Dijital dünyanın, teknolojinin, her tarafı ele geçirdiği bir ortamda, herkesin boynuna vurulmuş elektronik bir pranga, insanların hem ruhunu hem de bedenlerini istila etmiş durumda… İçinde bulunduğumuz bu merdiven altı kültürünün bizi nasıl gizliden gizliye modern bir köleliğin içine sürüklediğinin farkında bile olmuyoruz. Bu sırada hayatımızın, çok kısa bir zaman içinde, çabucak bir anda nasıl akıp gittinin farkına varamıyoruz. Durum böyle olunca, kaos içinde yaşayan, depresif, geleceğin çıkmazına, girdabına giren insanlar kimlik bunalımı yaşıyor, hayatın anlamını anlayamayacak şekilde boşluğa düşüyor. Bu kör kuyular derinleştiğinde insan kendisini değersiz ve yetersiz görüyor.

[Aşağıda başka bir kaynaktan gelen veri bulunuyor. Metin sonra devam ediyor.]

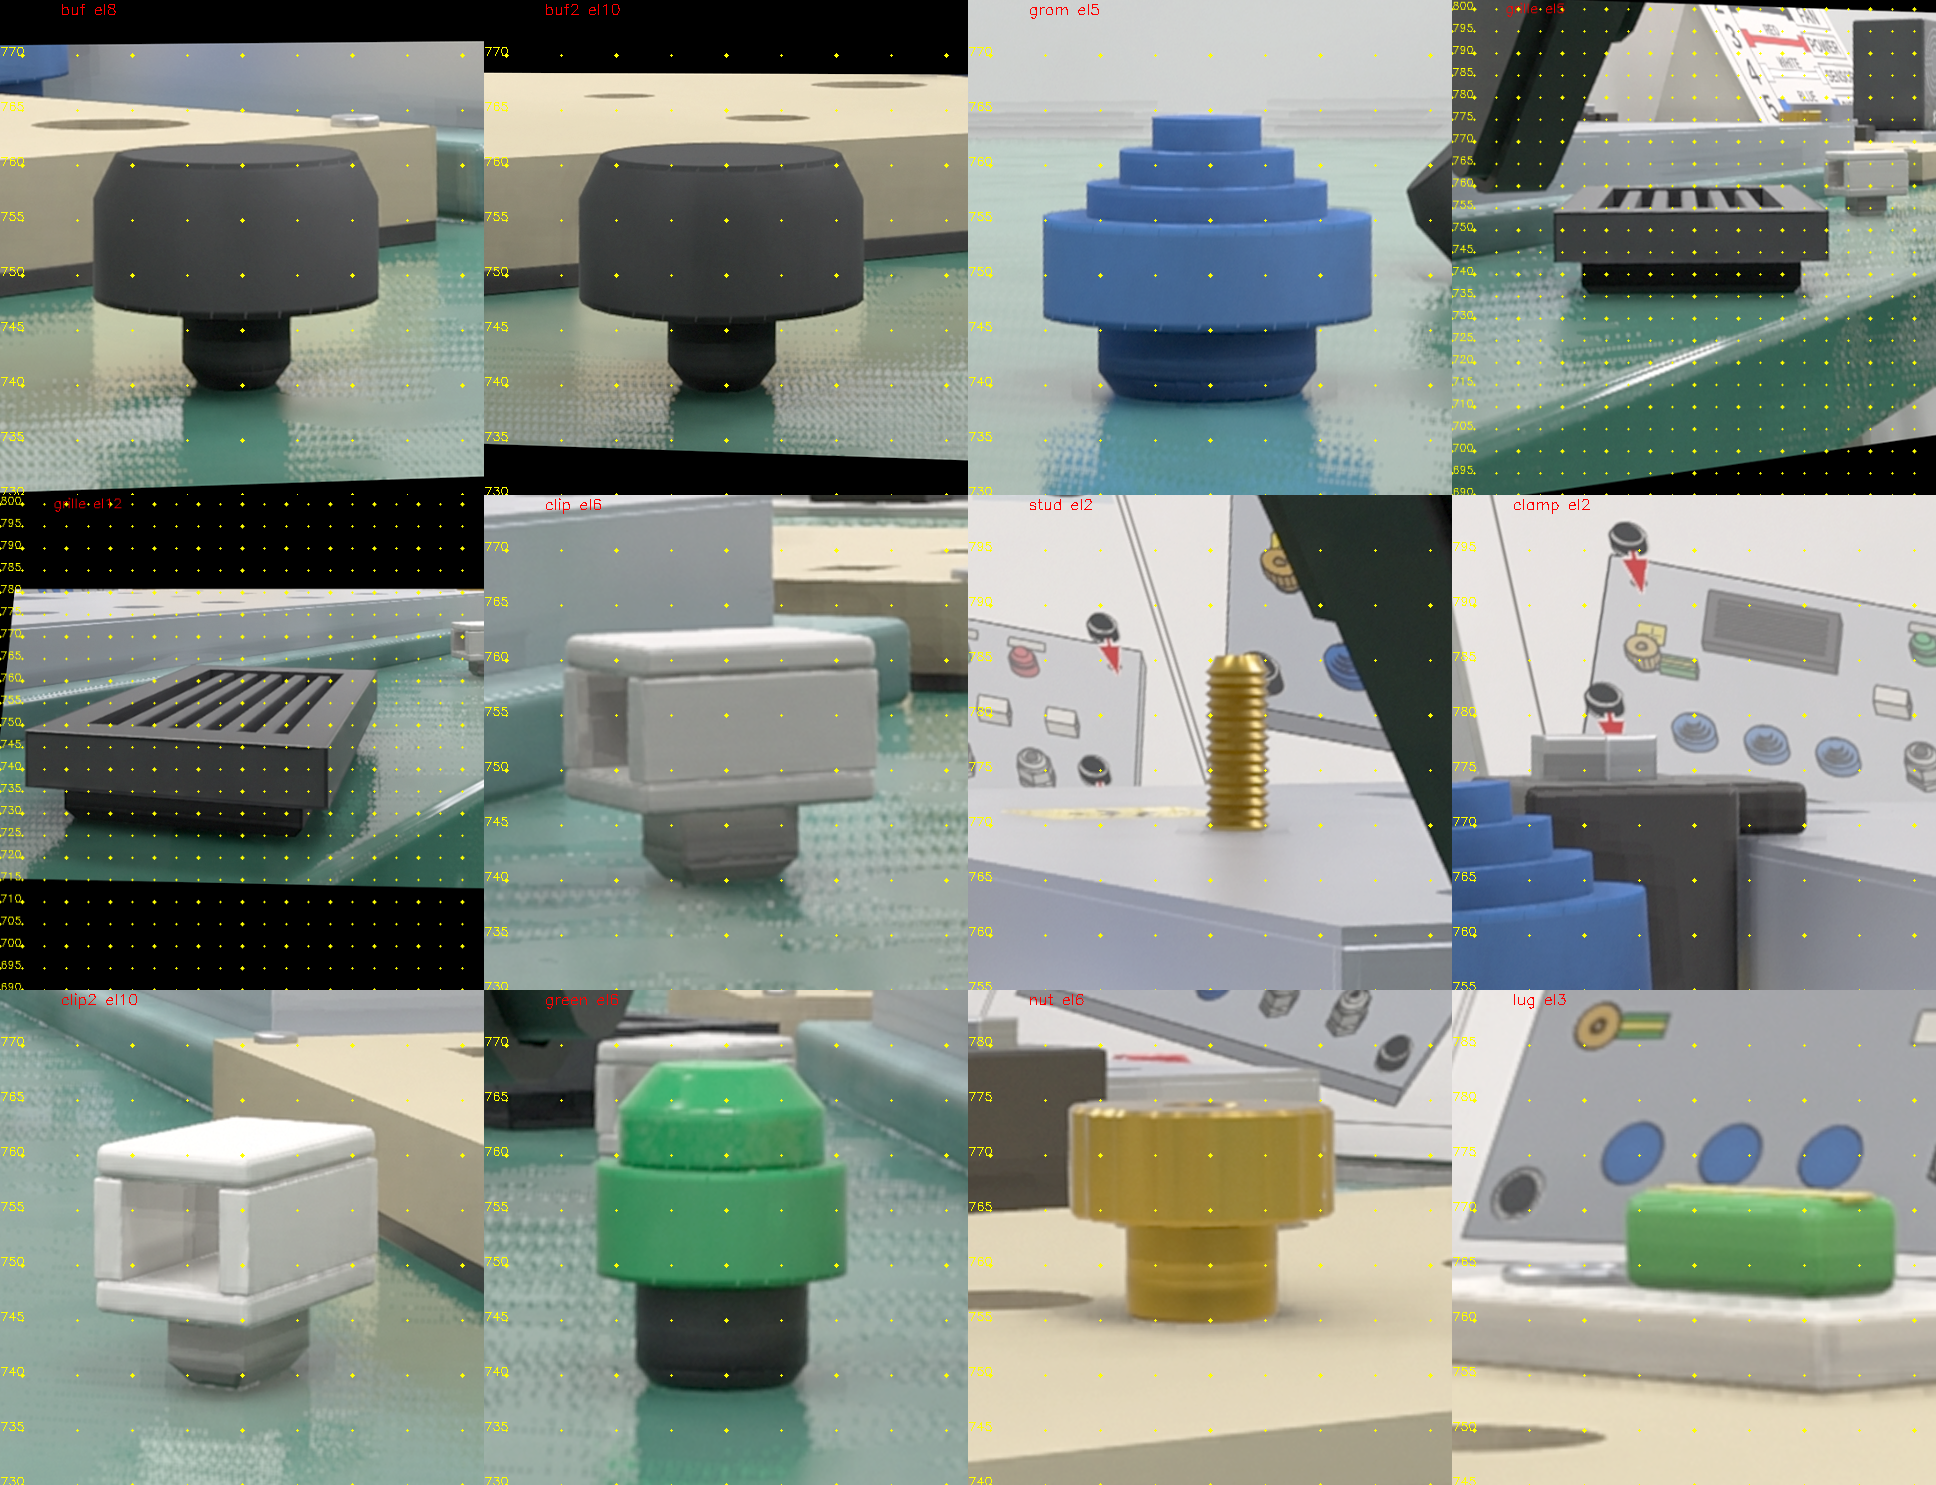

Bu durum insanın kendisini değersiz hissetmesine, öz güven ve öz saygıdan mahrum kalmış bir kişiliğin ortaya çıkmasına sebep oluyor. İnsan öyle aptallaşıyor ki hep gittiği bir yere hiç gidememiş, sanki koşuyor da hedefine ulaşamamış gibi.
Görülecek, işitilecek, tadılacak, okunacak, yazılacak, yapılacak o kadar çok şeye insan yetişmeye çalışırken, kendisine ve topluma iyi gelecek şeylere çok geç kalıyor. Hayatın anlamını ıskalamamak için öncelikle çok okumak, çok gezmek gerekiyor. İnsan önce duygularını, düşüncelerini, tanımalı, kendisinin zayıf, güçlü olan taraflarını kabul etmeli. Hayallerini, hedeflerini ertelememeli. Kendisine değer verip, kendi arzularını ve isteklerini her şeyin önüne koymalı. Kısacası sadece ve sadece kendisine yatırım yapmalı. Özgür bir birey olduğu sürece hiç kimsenin kendisine bir şeyi zorla yaptırmasına izin vermemeli. Kendi sevdiği, istediği şeylere emek vermeli. İstemediği şeyleri yapmadığında yaşamı ıskalamasına sebep olan birçok şeyi bertaraf etmiş olur.
Can Yücel’in şiirin söylediği gibi, yeri geliyor yemek, içmek her şey boş, tam zamanında öpmeli insan, sevgisini sevdasını, duygularını söyleyebilmeli. Zamanında açmalı insan kapısını evrene, doğaya, başkalarına; sana iyi gelmeyenleri çıkarmalısın hayatından, yeri geldiğinde affedip unutmalısın onları. Duygularını, düşüncelerini, kendi olacağın durumdan korkma, haydi şimdi kalk bakalım. Silkin şöyle, bir at üzerinden hayatın yorgunluğunu, vakit zannettiğinden daha az.
Haydi kalk bakalım, şimdi hayatı ıskalamadan yaşamak zamanı. Hayatı izlerken, bir yere baktığınız sürece unutmayın kaçırdıklarımızdan ibaret bazen hayat. Unutmayın evrende, doğada hiçbir şey vakti şaşırmaz, vakti şaşıran, hayatı ıskalayan sadece insandır. Eğer hayatı boşa yaşayı ıskalıyorsanız, daha yaşayıp ne yapacaksınız?